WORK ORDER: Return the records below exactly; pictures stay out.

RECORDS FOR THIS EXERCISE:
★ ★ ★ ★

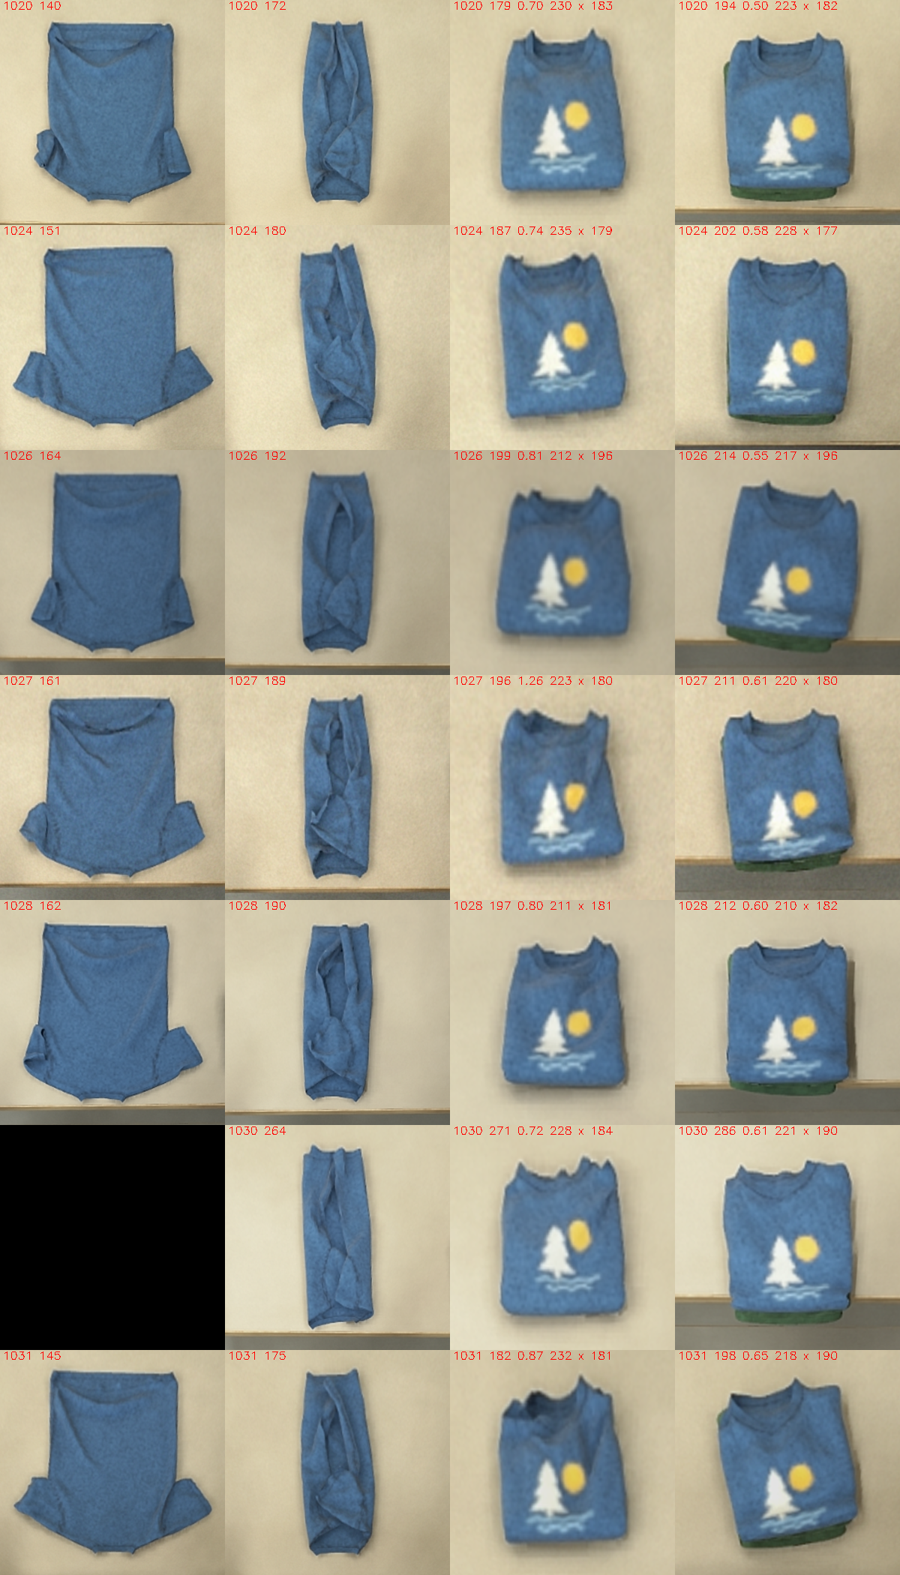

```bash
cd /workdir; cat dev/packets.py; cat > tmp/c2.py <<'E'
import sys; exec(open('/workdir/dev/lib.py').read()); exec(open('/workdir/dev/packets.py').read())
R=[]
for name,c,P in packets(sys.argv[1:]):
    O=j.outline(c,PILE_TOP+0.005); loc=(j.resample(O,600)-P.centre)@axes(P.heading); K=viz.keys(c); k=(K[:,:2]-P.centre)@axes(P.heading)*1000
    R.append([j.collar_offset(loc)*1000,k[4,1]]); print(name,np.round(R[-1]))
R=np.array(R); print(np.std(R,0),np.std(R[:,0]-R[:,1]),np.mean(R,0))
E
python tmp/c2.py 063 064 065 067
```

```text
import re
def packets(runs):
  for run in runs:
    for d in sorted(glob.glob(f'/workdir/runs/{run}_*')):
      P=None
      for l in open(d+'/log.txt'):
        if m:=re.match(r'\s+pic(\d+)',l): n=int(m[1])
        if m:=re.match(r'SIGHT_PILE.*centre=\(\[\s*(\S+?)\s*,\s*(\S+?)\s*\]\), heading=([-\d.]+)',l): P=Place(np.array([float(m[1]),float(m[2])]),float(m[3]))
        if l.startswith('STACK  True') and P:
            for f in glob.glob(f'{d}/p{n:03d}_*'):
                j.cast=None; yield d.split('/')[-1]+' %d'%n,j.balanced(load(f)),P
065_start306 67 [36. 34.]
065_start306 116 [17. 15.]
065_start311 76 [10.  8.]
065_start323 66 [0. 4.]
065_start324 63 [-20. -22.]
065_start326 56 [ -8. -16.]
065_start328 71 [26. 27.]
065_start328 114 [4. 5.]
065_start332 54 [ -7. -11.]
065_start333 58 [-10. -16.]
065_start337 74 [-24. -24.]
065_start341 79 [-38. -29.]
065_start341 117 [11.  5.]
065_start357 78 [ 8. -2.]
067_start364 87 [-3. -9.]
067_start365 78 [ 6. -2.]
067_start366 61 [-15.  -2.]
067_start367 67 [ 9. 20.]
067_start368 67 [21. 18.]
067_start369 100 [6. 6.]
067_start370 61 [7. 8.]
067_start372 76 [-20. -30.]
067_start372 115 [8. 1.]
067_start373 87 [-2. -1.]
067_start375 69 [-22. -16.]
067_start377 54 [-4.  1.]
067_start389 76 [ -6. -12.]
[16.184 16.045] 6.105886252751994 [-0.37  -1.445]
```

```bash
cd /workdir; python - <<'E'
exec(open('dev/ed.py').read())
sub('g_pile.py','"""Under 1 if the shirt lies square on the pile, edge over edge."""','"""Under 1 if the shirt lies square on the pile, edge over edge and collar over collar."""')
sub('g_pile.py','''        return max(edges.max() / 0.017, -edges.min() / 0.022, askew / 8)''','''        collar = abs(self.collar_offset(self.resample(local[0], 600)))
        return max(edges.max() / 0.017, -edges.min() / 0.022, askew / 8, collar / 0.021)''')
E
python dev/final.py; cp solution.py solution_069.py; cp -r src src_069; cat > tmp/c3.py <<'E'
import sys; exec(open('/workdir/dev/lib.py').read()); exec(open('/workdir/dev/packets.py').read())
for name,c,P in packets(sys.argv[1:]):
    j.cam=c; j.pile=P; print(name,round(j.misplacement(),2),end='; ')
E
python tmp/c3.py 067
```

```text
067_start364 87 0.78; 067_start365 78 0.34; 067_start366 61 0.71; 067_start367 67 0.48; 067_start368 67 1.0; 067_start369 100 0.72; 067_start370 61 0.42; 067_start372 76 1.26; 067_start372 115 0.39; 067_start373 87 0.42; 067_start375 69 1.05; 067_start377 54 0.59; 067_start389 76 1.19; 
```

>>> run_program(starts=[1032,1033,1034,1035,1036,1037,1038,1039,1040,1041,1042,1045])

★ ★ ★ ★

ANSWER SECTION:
```bash
cd /workdir; cat dev/packets.py; cat > tmp/c2.py <<'E'
import sys; exec(open('/workdir/dev/lib.py').read()); exec(open('/workdir/dev/packets.py').read())
R=[]
for name,c,P in packets(sys.argv[1:]):
    O=j.outline(c,PILE_TOP+0.005); loc=(j.resample(O,600)-P.centre)@axes(P.heading); K=viz.keys(c); k=(K[:,:2]-P.centre)@axes(P.heading)*1000
    R.append([j.collar_offset(loc)*1000,k[4,1]]); print(name,np.round(R[-1]))
R=np.array(R); print(np.std(R,0),np.std(R[:,0]-R[:,1]),np.mean(R,0))
E
python tmp/c2.py 063 064 065 067
```

```text
import re
def packets(runs):
  for run in runs:
    for d in sorted(glob.glob(f'/workdir/runs/{run}_*')):
      P=None
      for l in open(d+'/log.txt'):
        if m:=re.match(r'\s+pic(\d+)',l): n=int(m[1])
        if m:=re.match(r'SIGHT_PILE.*centre=\(\[\s*(\S+?)\s*,\s*(\S+?)\s*\]\), heading=([-\d.]+)',l): P=Place(np.array([float(m[1]),float(m[2])]),float(m[3]))
        if l.startswith('STACK  True') and P:
            for f in glob.glob(f'{d}/p{n:03d}_*'):
                j.cast=None; yield d.split('/')[-1]+' %d'%n,j.balanced(load(f)),P
065_start306 67 [36. 34.]
065_start306 116 [17. 15.]
065_start311 76 [10.  8.]
065_start323 66 [0. 4.]
065_start324 63 [-20. -22.]
065_start326 56 [ -8. -16.]
065_start328 71 [26. 27.]
065_start328 114 [4. 5.]
065_start332 54 [ -7. -11.]
065_start333 58 [-10. -16.]
065_start337 74 [-24. -24.]
065_start341 79 [-38. -29.]
065_start341 117 [11.  5.]
065_start357 78 [ 8. -2.]
067_start364 87 [-3. -9.]
067_start365 78 [ 6. -2.]
067_start366 61 [-15.  -2.]
067_start367 67 [ 9. 20.]
067_start368 67 [21. 18.]
067_start369 100 [6. 6.]
067_start370 61 [7. 8.]
067_start372 76 [-20. -30.]
067_start372 115 [8. 1.]
067_start373 87 [-2. -1.]
067_start375 69 [-22. -16.]
067_start377 54 [-4.  1.]
067_start389 76 [ -6. -12.]
[16.184 16.045] 6.105886252751994 [-0.37  -1.445]
```

```bash
cd /workdir; python - <<'E'
exec(open('dev/ed.py').read())
sub('g_pile.py','"""Under 1 if the shirt lies square on the pile, edge over edge."""','"""Under 1 if the shirt lies square on the pile, edge over edge and collar over collar."""')
sub('g_pile.py','''        return max(edges.max() / 0.017, -edges.min() / 0.022, askew / 8)''','''        collar = abs(self.collar_offset(self.resample(local[0], 600)))
        return max(edges.max() / 0.017, -edges.min() / 0.022, askew / 8, collar / 0.021)''')
E
python dev/final.py; cp solution.py solution_069.py; cp -r src src_069; cat > tmp/c3.py <<'E'
import sys; exec(open('/workdir/dev/lib.py').read()); exec(open('/workdir/dev/packets.py').read())
for name,c,P in packets(sys.argv[1:]):
    j.cam=c; j.pile=P; print(name,round(j.misplacement(),2),end='; ')
E
python tmp/c3.py 067
```

```text
067_start364 87 0.78; 067_start365 78 0.34; 067_start366 61 0.71; 067_start367 67 0.48; 067_start368 67 1.0; 067_start369 100 0.72; 067_start370 61 0.42; 067_start372 76 1.26; 067_start372 115 0.39; 067_start373 87 0.42; 067_start375 69 1.05; 067_start377 54 0.59; 067_start389 76 1.19; 
```

>>> run_program(starts=[1032,1033,1034,1035,1036,1037,1038,1039,1040,1041,1042,1045])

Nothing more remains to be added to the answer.